О несторианах Семиречья многое может рассказать цельнолитое серебряное блюдо-дискос IX–X вв. с евангельскими сценами и сирийскими надписями (рис. 26). Оно найдено у села Григоровское Пермской области. Изображения на блюде исполнены в плоском рельефе и детализированы гравировкой. Фон и отдельные части фигур позолочены. В трех переплетающихся медальонах представлены «Вознесение», «Жены у фоба» и «Распятие», в промежутках – «Даниил во рву львином», «Отречение Петра» и стража у гроба Господня.
Рис. 26. Несторианское серебряное блюдо из села Григоровское, IX-X вв. Гос. Эрмитаж.
Материалы по истории туркмен и Туркмении. С. 174.
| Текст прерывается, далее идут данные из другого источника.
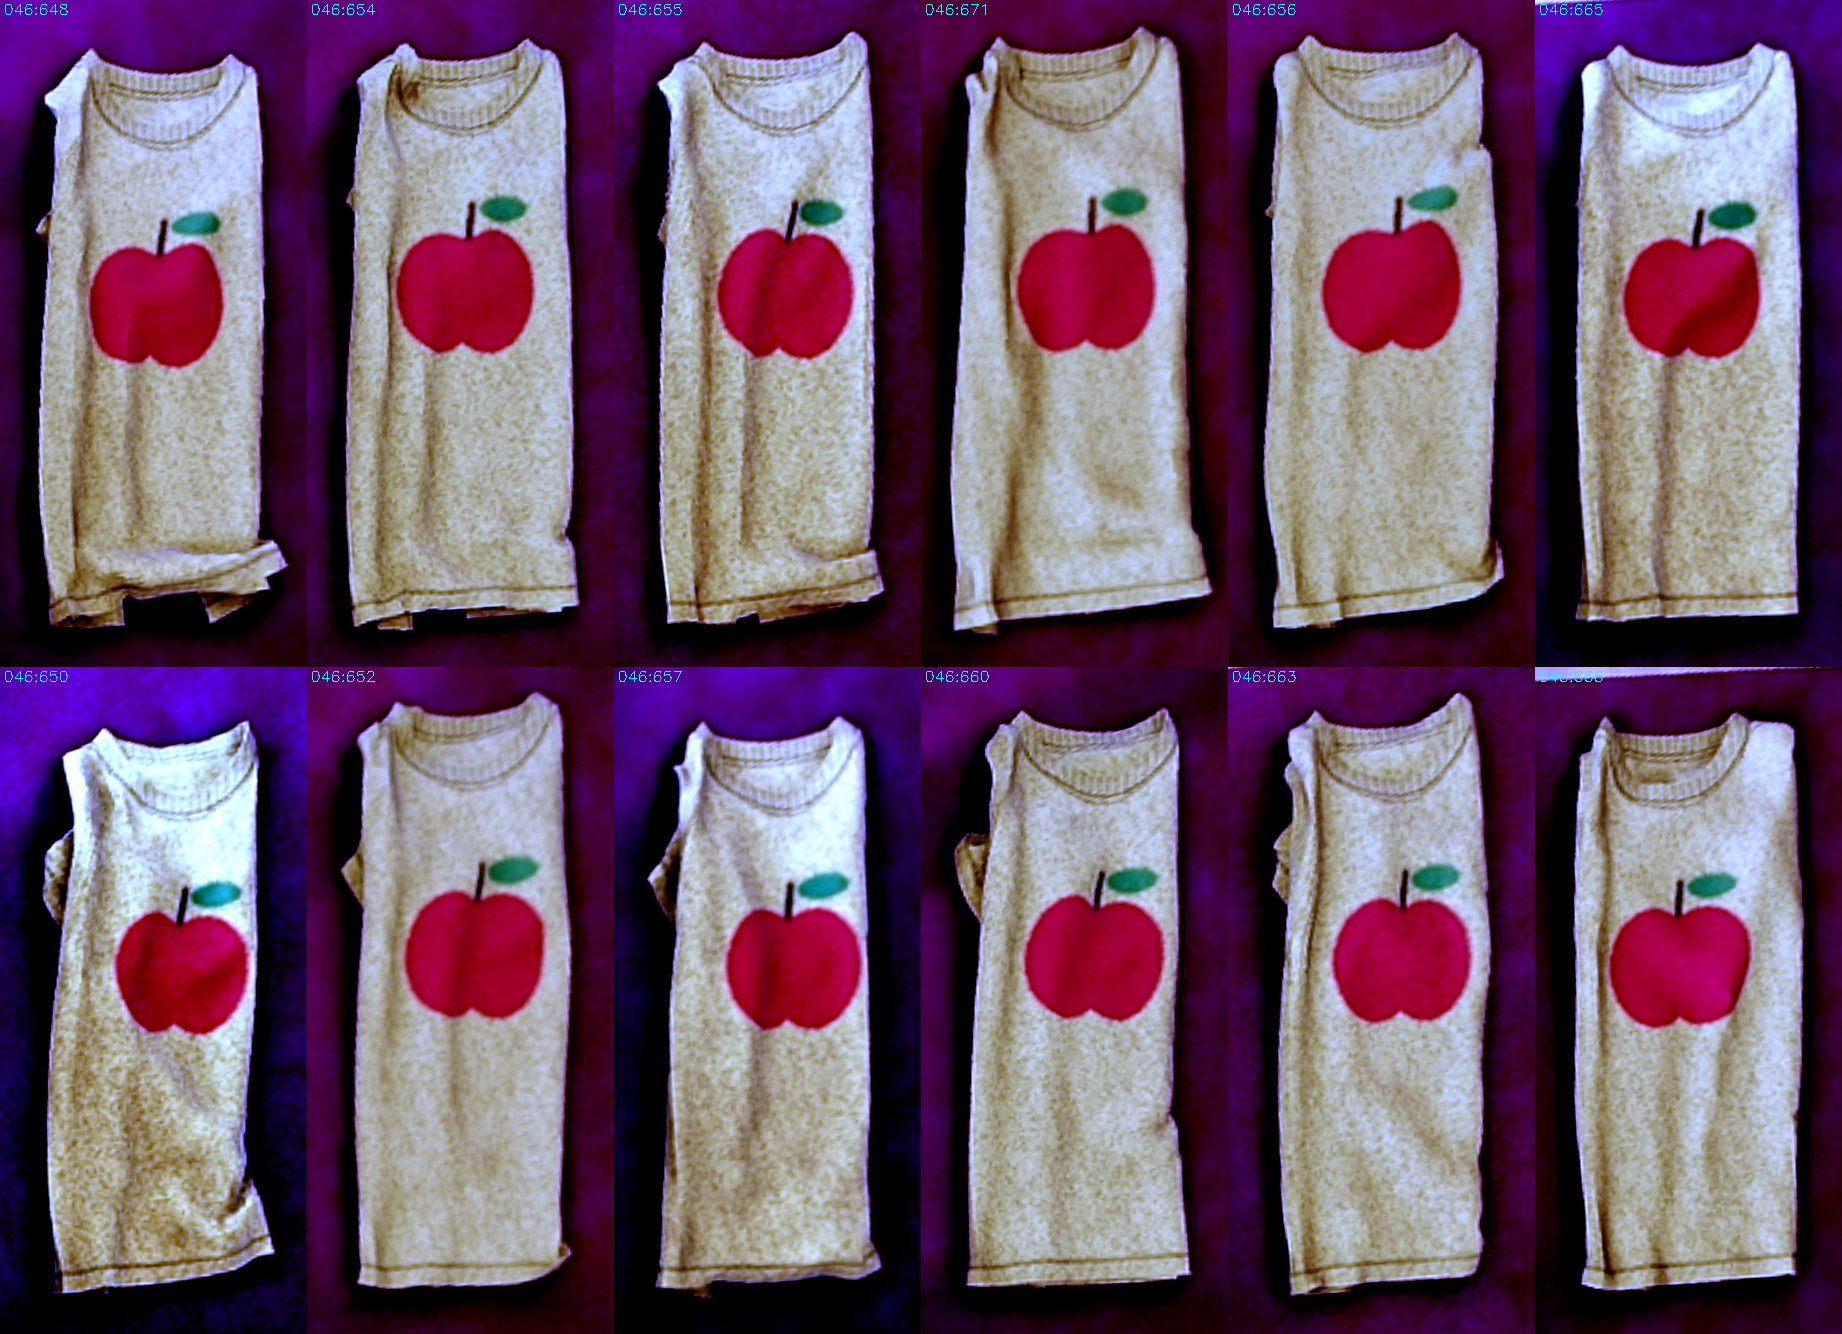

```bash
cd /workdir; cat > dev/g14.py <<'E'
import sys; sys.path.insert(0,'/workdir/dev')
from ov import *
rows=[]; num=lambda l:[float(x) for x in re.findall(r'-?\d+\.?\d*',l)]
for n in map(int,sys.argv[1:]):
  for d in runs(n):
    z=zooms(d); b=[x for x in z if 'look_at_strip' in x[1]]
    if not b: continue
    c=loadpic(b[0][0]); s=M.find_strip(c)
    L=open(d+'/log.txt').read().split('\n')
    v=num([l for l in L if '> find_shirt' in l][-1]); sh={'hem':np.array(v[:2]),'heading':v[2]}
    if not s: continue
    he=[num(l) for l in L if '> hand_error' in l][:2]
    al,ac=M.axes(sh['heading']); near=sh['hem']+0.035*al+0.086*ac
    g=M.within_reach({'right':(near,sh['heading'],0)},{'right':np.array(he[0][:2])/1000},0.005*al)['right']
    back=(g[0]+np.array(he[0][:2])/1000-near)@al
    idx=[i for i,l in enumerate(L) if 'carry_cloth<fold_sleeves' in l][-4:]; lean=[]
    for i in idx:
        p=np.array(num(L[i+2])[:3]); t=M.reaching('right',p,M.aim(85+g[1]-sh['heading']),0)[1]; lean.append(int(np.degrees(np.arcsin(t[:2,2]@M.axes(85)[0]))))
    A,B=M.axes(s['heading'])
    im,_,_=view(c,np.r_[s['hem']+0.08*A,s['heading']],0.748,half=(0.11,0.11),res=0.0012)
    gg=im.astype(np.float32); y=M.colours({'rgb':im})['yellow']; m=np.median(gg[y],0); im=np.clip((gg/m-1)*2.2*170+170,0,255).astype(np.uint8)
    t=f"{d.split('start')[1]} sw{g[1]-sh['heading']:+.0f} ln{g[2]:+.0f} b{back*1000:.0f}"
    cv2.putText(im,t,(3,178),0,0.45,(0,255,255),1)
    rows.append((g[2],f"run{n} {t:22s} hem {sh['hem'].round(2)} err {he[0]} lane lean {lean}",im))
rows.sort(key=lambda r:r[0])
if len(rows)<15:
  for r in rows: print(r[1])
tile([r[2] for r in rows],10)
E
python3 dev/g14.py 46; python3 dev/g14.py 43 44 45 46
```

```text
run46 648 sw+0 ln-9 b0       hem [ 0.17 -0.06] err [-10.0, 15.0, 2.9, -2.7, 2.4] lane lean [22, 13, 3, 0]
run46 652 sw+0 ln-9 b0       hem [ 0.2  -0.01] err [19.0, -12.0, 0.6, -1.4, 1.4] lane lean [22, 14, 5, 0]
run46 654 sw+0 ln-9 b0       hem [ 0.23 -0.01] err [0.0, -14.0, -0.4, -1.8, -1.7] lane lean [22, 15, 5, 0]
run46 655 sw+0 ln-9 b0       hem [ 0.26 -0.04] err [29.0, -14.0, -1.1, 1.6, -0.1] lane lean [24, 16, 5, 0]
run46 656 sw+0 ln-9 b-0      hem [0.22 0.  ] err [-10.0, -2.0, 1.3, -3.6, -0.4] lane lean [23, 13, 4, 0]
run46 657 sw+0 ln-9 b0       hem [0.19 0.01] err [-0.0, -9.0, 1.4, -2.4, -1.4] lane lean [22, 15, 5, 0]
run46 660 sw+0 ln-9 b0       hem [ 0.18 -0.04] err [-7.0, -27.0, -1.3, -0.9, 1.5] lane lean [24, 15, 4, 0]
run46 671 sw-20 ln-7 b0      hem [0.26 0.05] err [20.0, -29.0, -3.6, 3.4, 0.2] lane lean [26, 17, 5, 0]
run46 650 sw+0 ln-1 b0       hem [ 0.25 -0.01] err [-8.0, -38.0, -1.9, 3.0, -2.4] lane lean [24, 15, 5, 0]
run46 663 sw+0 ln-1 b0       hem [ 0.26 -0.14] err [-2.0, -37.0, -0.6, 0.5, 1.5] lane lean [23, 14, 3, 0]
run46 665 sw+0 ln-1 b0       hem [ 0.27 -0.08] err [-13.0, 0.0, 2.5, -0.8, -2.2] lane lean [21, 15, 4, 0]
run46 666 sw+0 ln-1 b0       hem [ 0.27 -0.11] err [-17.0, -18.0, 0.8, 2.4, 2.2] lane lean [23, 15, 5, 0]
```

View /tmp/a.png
Некоторые композиции на блюде отражают особенности несторианской догматики. Так, отсутствие Богоматери среди апостолов в сцене вознесения для православной иконографии необычно, но согласуется с центральным пунктом ереси несториан: они считали Марию не матерью Бога, но только матерью Христа-человека. В распятии опущены орудия страданий Спасителя: отсутствует крест, ноги не пригвождены, а стоят на подножной доске, копье сотника Лонгина превратилось в короткий обрубок. «… Армяне и несториане стыдятся показывать Христа пригвожденным к кресту», – отмечал Рубрук Влиянием несторианских обычаев можно объяснить странное положение рук Даниила и рук апостолов в сцене вознесения. Не изображена ли специфическая культовая поза средне – центральноазиатских несториан? Как сообщал Рубрук, под влиянием «идолопоклонников» (буддистов) они «не соединяют рук для молитвы, а молятся, протянув руки перед грудью».[93] Крест в центре блюда имеет четыре расширяющихся конца с маленькими кружками и удлиненную нижнюю ветвь – форму, особенно характерную для несторианских памятников (стела из Чанъ-аня, семиреченские надгробия тюрков-несториан). Наконец, несторианскую принадлежность блюда подтверждают и надписи: официальным языком несториан, на котором шла литургия,[94] был сирийский. Вместе с тем палеографический анализ надписей показал отсутствие у мастера прочных навыков в сирийском письме. Здесь снова уместно вспомнить слова Рубрука о том, что китайские несториане «произносят свою службу и имеют священные книги на сирийском языке, которого не знают, отсюда они поют, как у нас монахи, совершенно не знающие грамоты…».[95]
В основе композиций на блюде лежит сиро-палестинская иконография тех евангельских событий, которые были отнесены Церковью к наиболее чтимым. Именно их чаще всего изображали на культовых предметах паломников в Святую землю: ампулах для хранения масла и святой воды, бронзовых кадилах и ларцах, кольцах, браслетах и амулетах. Из Сирии и Палестины эти скромные сувениры пилигримов распространялись по всему христианскому миру. Их находят в Египте и Италии, Крыму и Закавказье. Литургическая утварь Святой земли поступала и в несторианские монастыри Средней Азии. В Ургуте близ Самарканда обнаружено сирийское бронзовое кадило с эпизодами из Нового Завета, в Пенджикенте найден сирийский стеклянный сосудик. Благоговейное отношение к палестинским реликвиям сохранялось на востоке Азии в течение всего Средневековья. Рубрук описал серебряный крест с пятью жемчужинами, принесенный одним армянином из Иерусалима в Монголию.